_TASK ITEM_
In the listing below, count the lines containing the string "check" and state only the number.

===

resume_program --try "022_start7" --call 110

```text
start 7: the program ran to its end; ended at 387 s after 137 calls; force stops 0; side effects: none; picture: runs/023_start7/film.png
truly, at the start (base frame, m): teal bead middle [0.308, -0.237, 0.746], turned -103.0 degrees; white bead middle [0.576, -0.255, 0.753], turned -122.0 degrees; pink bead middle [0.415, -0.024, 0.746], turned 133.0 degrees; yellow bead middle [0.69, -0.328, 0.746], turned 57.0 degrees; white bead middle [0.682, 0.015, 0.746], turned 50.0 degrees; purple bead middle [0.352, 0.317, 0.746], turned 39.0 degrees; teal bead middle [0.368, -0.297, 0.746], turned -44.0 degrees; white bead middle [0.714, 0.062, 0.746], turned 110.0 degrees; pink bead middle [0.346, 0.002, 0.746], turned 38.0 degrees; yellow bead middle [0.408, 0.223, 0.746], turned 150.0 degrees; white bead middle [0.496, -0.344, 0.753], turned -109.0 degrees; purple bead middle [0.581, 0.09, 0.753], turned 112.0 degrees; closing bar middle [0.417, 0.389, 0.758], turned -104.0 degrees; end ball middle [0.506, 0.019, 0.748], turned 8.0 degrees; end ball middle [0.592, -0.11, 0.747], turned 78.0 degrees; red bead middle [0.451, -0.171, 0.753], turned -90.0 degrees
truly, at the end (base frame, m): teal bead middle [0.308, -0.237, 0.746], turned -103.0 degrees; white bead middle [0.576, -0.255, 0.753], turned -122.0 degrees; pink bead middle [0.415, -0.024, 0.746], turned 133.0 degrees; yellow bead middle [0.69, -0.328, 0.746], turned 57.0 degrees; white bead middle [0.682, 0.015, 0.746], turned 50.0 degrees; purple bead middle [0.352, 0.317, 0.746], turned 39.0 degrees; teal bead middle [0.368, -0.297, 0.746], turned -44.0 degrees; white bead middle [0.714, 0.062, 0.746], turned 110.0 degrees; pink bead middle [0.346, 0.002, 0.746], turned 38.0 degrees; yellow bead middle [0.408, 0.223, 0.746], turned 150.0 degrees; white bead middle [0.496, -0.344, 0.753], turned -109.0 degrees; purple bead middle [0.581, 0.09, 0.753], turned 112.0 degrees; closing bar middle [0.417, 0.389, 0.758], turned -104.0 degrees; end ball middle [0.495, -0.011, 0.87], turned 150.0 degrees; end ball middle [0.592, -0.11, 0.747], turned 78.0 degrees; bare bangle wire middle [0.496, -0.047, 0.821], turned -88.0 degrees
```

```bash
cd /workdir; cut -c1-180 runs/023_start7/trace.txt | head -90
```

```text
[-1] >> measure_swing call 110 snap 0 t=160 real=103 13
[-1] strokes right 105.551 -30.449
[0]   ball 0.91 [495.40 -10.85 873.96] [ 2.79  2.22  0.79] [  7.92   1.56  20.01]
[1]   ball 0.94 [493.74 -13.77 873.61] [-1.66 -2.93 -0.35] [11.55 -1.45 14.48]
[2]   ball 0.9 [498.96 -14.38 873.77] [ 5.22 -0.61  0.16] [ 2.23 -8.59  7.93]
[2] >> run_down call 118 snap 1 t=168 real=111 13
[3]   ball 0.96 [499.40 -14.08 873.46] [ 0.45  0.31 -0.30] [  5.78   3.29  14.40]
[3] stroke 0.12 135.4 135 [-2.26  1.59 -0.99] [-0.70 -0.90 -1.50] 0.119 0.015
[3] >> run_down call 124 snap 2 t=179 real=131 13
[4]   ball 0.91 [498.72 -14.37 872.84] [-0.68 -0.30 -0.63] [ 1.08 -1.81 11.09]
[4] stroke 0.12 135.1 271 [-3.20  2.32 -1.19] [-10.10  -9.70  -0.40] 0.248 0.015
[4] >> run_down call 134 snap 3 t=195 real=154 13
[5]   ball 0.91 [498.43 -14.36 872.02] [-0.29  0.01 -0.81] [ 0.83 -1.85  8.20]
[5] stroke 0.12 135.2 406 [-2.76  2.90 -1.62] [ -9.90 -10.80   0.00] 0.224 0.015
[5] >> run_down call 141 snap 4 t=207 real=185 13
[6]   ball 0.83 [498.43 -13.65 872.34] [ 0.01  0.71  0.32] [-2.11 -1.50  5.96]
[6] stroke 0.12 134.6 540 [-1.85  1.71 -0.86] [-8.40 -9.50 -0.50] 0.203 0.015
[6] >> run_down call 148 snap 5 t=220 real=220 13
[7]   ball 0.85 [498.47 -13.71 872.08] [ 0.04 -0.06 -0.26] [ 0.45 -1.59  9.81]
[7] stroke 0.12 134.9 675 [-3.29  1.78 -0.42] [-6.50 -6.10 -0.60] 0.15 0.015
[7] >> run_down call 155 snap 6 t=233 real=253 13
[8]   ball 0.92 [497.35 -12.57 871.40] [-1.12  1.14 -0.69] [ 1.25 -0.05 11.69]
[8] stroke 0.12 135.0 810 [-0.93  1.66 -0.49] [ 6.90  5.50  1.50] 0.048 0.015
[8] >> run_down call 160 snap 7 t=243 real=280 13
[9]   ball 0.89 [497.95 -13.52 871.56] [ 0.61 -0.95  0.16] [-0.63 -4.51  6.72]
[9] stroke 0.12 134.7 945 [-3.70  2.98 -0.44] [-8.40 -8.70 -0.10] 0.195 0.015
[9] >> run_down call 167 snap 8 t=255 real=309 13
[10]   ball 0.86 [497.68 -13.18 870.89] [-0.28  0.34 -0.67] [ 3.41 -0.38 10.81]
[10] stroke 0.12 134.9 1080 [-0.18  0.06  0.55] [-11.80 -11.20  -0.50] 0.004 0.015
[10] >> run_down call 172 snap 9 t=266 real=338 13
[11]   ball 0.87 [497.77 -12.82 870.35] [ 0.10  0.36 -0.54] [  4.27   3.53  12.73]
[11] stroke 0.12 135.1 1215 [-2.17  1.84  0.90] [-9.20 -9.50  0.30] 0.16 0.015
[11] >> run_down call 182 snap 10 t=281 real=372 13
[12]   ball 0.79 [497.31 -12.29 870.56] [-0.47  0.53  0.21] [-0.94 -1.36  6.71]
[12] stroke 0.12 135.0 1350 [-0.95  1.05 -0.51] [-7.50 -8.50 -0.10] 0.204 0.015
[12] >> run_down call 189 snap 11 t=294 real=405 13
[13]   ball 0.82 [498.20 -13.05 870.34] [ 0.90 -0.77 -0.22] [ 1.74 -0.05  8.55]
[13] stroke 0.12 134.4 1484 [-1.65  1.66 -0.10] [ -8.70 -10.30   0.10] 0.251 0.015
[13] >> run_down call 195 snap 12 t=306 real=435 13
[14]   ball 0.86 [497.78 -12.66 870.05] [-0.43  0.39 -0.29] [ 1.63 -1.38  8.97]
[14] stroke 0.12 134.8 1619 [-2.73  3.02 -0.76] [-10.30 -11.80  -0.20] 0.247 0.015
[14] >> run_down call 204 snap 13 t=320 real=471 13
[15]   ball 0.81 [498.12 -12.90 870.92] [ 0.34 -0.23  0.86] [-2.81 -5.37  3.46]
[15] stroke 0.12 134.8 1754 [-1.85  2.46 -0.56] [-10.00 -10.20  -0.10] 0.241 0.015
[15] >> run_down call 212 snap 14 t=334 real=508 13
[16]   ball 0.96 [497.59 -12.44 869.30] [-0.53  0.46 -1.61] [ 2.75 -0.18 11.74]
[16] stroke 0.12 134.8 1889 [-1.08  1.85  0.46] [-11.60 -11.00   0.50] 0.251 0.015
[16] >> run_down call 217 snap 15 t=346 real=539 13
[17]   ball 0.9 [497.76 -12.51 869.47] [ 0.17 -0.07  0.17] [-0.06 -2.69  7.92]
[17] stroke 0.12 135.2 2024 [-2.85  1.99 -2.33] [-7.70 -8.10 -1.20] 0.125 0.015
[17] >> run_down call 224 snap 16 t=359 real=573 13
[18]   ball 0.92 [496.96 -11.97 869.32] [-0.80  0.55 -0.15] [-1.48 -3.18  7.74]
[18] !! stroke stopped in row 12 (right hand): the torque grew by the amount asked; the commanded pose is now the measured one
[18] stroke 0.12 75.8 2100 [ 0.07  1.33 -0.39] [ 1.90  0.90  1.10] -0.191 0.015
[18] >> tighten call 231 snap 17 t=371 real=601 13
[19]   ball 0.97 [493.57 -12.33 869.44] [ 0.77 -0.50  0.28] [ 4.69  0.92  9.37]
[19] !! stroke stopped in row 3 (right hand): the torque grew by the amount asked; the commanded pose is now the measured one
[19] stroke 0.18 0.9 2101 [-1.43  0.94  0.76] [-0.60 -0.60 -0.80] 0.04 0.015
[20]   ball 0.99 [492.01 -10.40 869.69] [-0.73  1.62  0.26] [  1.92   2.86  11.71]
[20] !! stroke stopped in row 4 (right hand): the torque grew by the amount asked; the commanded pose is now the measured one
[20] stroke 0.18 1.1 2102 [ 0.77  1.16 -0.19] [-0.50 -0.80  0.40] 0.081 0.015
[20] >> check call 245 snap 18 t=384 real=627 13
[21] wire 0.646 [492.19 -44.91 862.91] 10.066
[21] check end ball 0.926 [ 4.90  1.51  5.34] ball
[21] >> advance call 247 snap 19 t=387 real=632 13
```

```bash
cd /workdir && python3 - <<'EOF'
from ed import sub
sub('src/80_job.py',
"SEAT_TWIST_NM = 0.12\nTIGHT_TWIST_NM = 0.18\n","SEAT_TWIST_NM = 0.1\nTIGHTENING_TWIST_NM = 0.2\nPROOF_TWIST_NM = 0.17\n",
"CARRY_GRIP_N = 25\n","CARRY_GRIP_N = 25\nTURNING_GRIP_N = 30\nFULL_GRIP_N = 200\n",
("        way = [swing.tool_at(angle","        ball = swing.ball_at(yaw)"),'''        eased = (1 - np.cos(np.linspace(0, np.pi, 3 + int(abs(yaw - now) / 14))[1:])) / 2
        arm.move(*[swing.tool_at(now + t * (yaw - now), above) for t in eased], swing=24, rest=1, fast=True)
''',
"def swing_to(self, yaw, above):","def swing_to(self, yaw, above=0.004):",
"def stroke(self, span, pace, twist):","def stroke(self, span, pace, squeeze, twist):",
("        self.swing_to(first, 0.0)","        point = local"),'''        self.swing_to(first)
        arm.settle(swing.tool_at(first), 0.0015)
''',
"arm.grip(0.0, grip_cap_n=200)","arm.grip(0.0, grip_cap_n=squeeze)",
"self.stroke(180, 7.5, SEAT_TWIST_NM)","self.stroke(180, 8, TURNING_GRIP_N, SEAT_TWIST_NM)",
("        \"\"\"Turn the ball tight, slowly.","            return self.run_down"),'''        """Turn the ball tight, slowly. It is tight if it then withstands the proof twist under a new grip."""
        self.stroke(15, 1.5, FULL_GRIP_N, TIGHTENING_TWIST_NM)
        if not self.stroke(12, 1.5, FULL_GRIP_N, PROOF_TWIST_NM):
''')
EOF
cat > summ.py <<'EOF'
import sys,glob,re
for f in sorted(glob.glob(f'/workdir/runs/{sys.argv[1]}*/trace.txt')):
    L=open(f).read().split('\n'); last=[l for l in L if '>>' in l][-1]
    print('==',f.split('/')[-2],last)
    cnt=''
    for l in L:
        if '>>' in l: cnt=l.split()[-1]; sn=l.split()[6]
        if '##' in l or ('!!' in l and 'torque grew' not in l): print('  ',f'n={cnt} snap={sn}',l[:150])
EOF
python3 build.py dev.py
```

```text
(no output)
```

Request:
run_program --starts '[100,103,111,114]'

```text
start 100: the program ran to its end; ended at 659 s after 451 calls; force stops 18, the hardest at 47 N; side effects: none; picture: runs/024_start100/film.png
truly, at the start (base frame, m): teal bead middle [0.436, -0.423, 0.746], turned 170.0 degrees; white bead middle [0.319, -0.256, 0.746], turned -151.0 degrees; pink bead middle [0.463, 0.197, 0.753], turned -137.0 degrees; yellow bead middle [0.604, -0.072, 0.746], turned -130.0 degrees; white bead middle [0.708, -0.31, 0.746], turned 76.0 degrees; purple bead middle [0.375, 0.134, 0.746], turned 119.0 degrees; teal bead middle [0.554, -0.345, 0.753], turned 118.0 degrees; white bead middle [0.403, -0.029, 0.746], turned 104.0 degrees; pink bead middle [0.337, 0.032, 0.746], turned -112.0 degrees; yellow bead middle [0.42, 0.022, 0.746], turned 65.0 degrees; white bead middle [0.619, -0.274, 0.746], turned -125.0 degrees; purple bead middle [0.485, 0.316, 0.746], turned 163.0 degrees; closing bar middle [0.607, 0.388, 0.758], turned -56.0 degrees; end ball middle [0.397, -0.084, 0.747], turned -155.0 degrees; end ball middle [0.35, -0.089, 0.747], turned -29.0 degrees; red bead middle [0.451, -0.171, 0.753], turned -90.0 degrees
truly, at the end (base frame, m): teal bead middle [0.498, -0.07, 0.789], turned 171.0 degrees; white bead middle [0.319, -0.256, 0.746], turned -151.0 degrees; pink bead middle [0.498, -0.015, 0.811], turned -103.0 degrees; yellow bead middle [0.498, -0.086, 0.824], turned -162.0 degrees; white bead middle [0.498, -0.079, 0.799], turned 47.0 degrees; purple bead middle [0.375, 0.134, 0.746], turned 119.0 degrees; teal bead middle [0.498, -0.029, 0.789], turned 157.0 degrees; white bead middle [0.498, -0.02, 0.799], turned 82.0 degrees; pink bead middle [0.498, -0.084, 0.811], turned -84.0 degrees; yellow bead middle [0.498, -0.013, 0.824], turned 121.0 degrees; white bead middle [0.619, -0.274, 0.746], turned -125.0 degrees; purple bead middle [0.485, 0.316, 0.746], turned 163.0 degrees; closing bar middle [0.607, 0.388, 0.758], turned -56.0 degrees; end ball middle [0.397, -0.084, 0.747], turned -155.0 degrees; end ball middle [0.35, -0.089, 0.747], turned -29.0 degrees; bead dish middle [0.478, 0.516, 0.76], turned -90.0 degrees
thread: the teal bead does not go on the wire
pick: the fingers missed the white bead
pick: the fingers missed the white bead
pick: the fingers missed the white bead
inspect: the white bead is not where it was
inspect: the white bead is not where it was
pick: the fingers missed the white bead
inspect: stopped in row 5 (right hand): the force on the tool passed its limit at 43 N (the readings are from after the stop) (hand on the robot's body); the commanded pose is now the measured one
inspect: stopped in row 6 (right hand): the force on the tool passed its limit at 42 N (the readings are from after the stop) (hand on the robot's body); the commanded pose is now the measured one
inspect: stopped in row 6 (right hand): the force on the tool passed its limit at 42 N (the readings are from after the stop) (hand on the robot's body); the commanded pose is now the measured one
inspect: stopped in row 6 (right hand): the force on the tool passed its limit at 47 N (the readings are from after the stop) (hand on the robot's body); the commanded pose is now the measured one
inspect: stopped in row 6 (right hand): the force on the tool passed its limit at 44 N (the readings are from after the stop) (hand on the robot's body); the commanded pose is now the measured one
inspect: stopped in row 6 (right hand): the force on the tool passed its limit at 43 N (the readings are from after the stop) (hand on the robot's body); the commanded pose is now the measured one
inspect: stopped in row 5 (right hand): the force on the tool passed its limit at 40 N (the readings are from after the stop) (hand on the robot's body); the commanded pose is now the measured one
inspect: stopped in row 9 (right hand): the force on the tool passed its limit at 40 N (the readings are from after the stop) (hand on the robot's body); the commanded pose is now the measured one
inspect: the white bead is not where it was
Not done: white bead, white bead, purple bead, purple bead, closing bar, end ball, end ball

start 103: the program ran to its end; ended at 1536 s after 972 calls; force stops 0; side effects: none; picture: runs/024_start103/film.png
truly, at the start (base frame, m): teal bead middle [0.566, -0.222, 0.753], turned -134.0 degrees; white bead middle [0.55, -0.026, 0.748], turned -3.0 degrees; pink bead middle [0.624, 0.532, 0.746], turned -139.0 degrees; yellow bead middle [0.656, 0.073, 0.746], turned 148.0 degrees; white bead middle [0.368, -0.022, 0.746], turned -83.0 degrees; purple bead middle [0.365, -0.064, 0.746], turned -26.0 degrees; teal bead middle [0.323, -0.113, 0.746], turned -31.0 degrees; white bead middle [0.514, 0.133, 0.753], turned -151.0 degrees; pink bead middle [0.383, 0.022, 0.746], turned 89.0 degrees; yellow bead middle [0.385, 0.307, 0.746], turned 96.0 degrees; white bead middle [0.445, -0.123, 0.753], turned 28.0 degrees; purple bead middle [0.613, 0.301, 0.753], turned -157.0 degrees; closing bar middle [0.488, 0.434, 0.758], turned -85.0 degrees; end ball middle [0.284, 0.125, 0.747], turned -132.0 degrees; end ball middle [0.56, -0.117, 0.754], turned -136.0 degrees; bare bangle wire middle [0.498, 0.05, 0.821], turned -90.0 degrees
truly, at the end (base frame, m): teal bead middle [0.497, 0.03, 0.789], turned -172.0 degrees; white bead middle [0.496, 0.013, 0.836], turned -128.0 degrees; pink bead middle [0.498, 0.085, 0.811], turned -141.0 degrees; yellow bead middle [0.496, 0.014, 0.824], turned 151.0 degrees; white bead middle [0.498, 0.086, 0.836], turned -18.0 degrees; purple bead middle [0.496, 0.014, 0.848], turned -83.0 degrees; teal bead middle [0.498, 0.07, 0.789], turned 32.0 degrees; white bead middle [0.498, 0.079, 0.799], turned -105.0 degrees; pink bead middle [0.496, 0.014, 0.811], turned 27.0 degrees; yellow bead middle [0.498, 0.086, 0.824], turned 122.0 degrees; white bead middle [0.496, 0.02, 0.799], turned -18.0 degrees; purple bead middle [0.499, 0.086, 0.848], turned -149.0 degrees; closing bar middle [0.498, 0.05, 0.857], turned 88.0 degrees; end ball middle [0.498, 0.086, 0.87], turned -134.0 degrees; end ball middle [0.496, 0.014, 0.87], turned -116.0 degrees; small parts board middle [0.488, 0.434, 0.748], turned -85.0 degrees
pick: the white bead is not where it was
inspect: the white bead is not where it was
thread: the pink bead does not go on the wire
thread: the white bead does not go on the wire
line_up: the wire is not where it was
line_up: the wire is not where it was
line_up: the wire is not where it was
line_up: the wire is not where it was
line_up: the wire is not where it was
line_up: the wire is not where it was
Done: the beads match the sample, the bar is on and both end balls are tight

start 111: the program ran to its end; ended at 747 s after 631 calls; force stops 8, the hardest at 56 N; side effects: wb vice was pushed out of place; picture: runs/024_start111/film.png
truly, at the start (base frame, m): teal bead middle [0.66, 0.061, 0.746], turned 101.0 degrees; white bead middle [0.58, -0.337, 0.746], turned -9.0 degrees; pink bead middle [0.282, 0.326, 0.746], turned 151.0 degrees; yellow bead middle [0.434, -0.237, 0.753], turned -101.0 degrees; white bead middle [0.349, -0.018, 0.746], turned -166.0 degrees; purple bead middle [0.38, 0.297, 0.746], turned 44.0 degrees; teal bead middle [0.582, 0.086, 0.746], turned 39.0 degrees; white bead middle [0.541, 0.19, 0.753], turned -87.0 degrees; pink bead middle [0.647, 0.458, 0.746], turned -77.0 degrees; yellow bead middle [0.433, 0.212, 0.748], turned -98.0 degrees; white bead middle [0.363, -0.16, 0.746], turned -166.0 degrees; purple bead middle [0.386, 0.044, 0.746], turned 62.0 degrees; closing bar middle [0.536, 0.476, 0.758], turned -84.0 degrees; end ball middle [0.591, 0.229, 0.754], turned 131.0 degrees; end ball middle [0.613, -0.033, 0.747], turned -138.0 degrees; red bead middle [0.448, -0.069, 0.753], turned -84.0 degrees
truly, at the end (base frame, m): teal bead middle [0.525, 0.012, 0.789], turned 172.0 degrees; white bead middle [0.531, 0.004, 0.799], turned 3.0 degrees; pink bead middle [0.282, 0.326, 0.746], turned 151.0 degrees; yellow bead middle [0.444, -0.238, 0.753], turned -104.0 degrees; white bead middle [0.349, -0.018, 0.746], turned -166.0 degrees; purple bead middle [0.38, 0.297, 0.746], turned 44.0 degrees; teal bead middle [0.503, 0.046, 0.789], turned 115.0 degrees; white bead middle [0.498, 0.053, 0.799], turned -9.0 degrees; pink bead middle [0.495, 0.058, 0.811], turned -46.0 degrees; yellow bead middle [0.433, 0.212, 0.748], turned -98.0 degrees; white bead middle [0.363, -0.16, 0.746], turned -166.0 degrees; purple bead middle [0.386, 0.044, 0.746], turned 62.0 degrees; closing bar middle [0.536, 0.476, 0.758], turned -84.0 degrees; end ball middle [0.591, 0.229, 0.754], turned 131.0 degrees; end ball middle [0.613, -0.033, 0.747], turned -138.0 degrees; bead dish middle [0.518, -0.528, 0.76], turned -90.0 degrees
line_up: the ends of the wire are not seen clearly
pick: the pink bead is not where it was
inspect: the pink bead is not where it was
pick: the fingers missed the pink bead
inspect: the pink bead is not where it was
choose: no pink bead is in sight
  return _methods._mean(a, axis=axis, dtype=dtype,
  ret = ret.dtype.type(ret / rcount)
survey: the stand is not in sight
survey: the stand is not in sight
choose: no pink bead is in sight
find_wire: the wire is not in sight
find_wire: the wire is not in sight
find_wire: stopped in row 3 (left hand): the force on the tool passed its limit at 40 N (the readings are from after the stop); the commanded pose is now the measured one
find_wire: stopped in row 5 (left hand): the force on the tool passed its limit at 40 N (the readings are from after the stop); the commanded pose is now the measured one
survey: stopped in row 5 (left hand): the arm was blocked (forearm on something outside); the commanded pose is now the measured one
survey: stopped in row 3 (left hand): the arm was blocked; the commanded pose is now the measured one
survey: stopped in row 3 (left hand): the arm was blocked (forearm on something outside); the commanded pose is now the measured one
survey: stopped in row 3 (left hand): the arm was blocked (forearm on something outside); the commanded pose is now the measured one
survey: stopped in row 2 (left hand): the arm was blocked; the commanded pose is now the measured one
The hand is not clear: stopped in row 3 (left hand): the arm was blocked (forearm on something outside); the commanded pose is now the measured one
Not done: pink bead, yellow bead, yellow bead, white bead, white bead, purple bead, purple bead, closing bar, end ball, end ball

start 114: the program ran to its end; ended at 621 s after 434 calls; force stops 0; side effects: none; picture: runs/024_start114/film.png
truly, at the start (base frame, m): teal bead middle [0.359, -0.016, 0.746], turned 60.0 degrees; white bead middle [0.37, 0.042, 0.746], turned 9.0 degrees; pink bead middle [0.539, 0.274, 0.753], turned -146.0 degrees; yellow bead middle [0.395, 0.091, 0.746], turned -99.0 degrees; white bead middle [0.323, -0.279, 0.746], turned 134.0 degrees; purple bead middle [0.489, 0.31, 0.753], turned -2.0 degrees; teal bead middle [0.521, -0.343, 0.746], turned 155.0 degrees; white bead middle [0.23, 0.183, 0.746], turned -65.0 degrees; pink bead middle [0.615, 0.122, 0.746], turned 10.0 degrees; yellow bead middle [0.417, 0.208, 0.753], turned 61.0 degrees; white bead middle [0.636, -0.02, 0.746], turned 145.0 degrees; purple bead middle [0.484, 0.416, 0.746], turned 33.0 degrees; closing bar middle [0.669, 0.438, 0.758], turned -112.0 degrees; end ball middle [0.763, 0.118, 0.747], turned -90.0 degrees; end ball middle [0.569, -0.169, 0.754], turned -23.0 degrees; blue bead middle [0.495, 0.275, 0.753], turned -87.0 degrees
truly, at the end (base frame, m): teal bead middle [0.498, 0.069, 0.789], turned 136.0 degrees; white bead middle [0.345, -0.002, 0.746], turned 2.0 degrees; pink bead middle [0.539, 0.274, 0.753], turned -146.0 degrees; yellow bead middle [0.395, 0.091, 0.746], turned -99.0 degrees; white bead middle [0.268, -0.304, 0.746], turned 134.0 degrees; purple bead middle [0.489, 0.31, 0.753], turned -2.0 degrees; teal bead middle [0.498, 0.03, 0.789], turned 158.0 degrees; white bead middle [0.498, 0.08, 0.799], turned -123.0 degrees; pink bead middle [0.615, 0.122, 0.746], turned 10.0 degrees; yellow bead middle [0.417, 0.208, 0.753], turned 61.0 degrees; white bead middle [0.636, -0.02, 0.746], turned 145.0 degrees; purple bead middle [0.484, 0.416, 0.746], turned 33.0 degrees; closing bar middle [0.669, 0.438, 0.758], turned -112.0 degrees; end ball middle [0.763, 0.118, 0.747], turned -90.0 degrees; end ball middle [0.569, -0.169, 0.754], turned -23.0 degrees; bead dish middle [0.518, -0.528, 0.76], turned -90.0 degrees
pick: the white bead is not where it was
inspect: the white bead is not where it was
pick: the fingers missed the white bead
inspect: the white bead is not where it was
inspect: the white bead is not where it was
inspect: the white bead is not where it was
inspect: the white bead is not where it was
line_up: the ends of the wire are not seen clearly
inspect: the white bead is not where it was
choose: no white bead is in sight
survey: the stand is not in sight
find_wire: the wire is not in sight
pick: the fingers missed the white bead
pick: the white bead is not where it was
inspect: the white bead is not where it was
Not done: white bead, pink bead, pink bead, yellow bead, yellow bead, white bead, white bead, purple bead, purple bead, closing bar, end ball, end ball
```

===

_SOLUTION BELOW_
2